- Theatrical release poster
- Directed by: Hadi Hajaig
- Written by: Hadi Hajaig
- Produced by: Hadi Hajaig; Tom Lassally;
- Starring: Sam Rockwell; Danny Granger; Ben Schwartz; Peter Ferdinando; Simon Callow; Al Weaver; Frances Barber; Vic Waghorn;
- Cinematography: Ian Howes
- Edited by: Pierre Haberer; Hadi Hajaig;
- Music by: Simon Lambros
- Production company: UK Film Studio Productions
- Distributed by: Signature Entertainment
- Release date: 24 August 2018 (United States);
- Running time: 100 minutes
- Country: United Kingdom
- Language: English
- Box office: $41,050

= Blue Iguana (2018 film) =

2018 film by Hadi Hajaig

Blue Iguana is a 2018 British romantic comedy thriller film written and directed by Hadi Hajaig. The film stars Sam Rockwell, Phoebe Fox, Danny Granger, Ben Schwartz, Peter Ferdinando, Simon Callow, Al Weaver, Robin Hellier, and Frances Barber.

The film was released theatrically in the United States on 24 August 2018.

==Plot==
Eddie (Sam Rockwell) and Paul (Ben Schwartz) are a couple of low-level petty criminals, who are working out their parole in a New York diner. Enter British lawyer Katherine (Phoebe Fox), who offers them ready cash to come to London and intercept a valuable package in transit. The duo arrives in London, team up with their British confederate Tommy Tresham (Al Weaver) and snatch the bag in the main hall of the Natural History Museum. This puts them on the wrong side of psychotic local villain Deacon Bradshaw (Peter Ferdinando) and his boss Arkardy (Peter Polycarpou).
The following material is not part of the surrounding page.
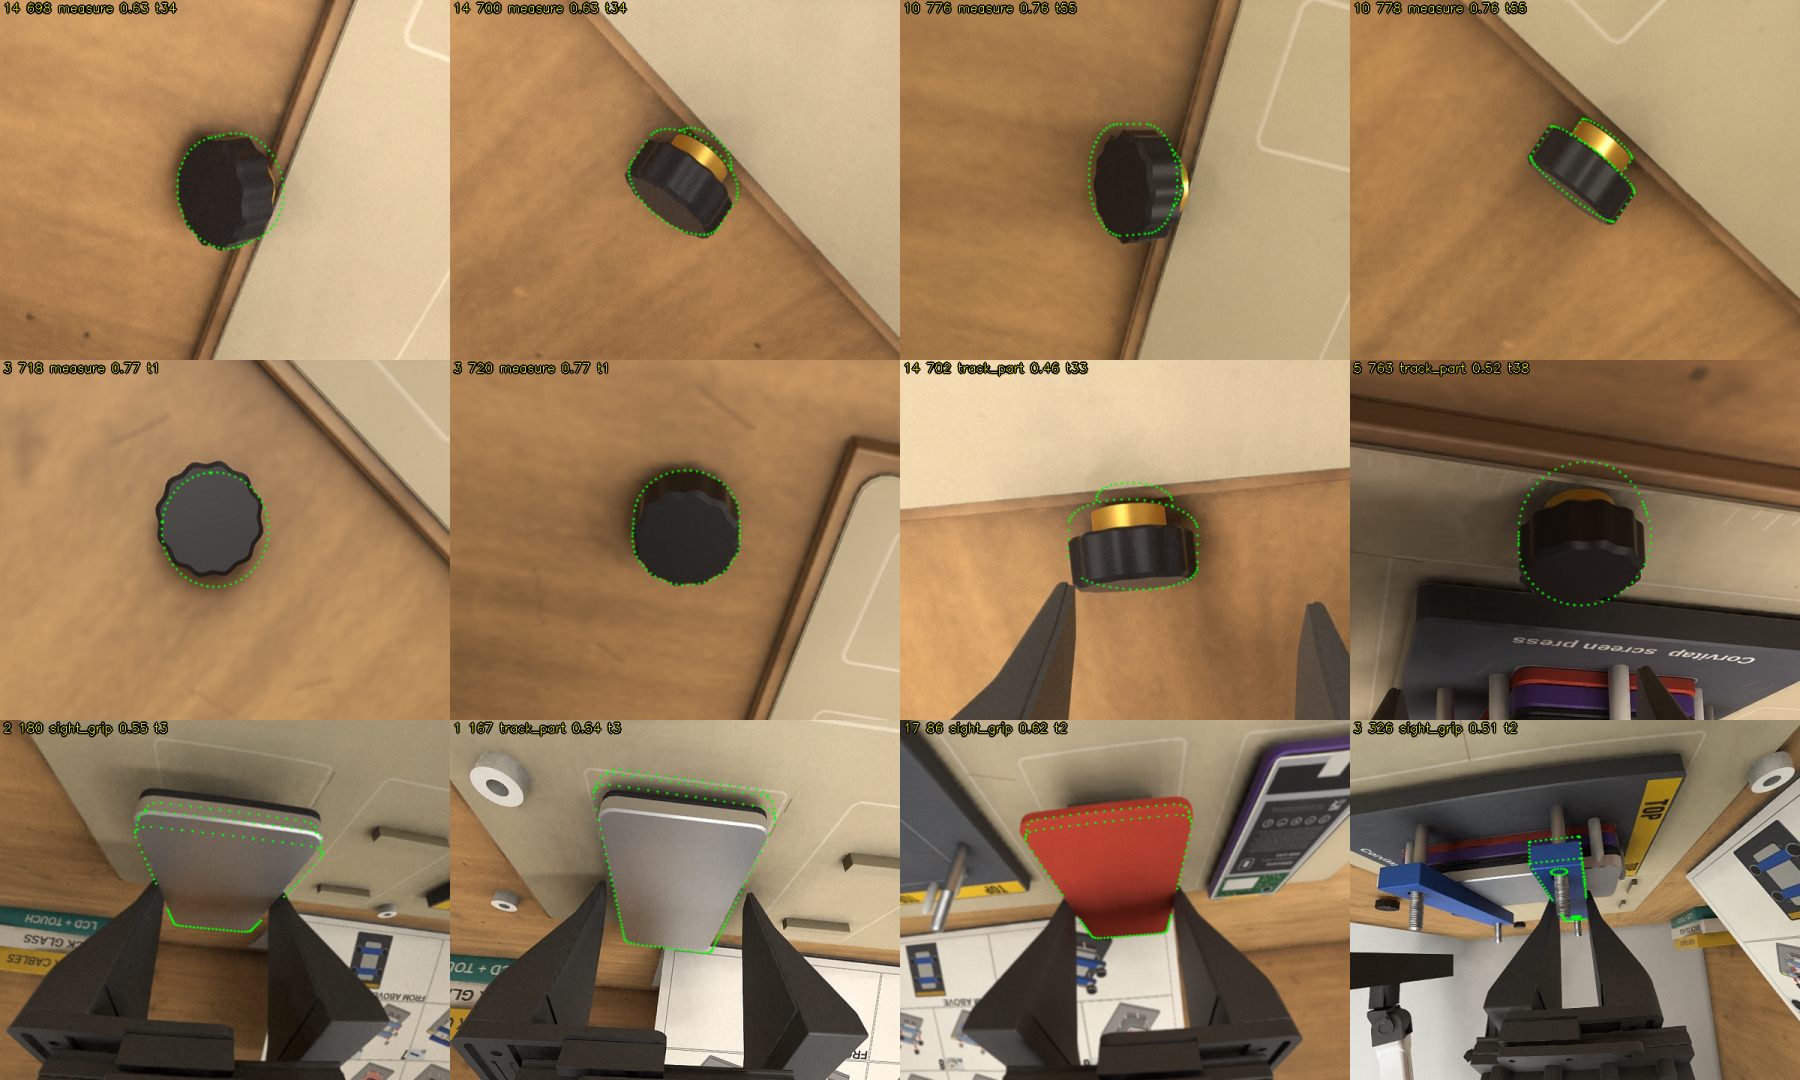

They learn that Arkady and Bradshaw are planning to steal a fabulous gem called the Blue Iguana and decide to stake out Bradshaw's pub in a bid to nab the gem for themselves.

==Cast==
- Sam Rockwell as Eddie
- Ben Schwartz as Paul Driggs
- Phoebe Fox as Katherine Rookwood
- Amanda Donohoe as Dawn Bradshaw
- Simon Callow as Uncle Martin
- Peter Ferdinando as Deacon Bradshaw
- Al Weaver as Tommy Tresham
- Peter Polycarpou as Arkady
- Frances Barber as Princess
- Danny Granger as Stephane
- Vic Waghorn as Micky Oyl

==Production==
Hajaig has stated that the film is his homage to American indie movies of the 1980s:

I wanted to make something with a playful spirit, a film that was fun with a left of field romance that avoided formal conventions, that moved and was resolved in progressively sillier and stranger ways - something with the same fun vibe as the films I watched in the late 1980s on VHS. Movies like the Jonathan Demme gem Something Wild, Jim McBride’s version of Breathless, and the Alec Baldwin film Miami Blues. All happen to be some of the most memorable movies of my youth. These were the films I first picked up and loved in the late 80s. They were different, funny, quirky and they didn't take themselves too seriously but most importantly they didn’t confine themselves to genre rules. They were wilfully and consciously haphazard and I loved them for it. So playing with genre conventions is key in BLUE IGUANA, playing with standard plot progression, who is the protagonist, is it Katherine or Eddie and what defined genre is this, if any? Then I had a blast with recurring themes of maleness, emasculation, which I hope are comedic.

The film was shot in London. One large sequence was shot in the main hall of London's Natural History Museum. The 35 mm format 4k Arriflex Amira camera was chosen, as its adaptability served the indie look the film makers strove to achieve. Director of photography Ian Howes worked to ensure the film maintained a filmic and analogue styling to reference American indie films of the 1980s. Londoner Peter Ferdinando maintained Deacon Bradshaw's South Yorkshire accent on and off the set throughout the shoot. Sam Rockwell's attempt at a Cockney accent is a key running gag.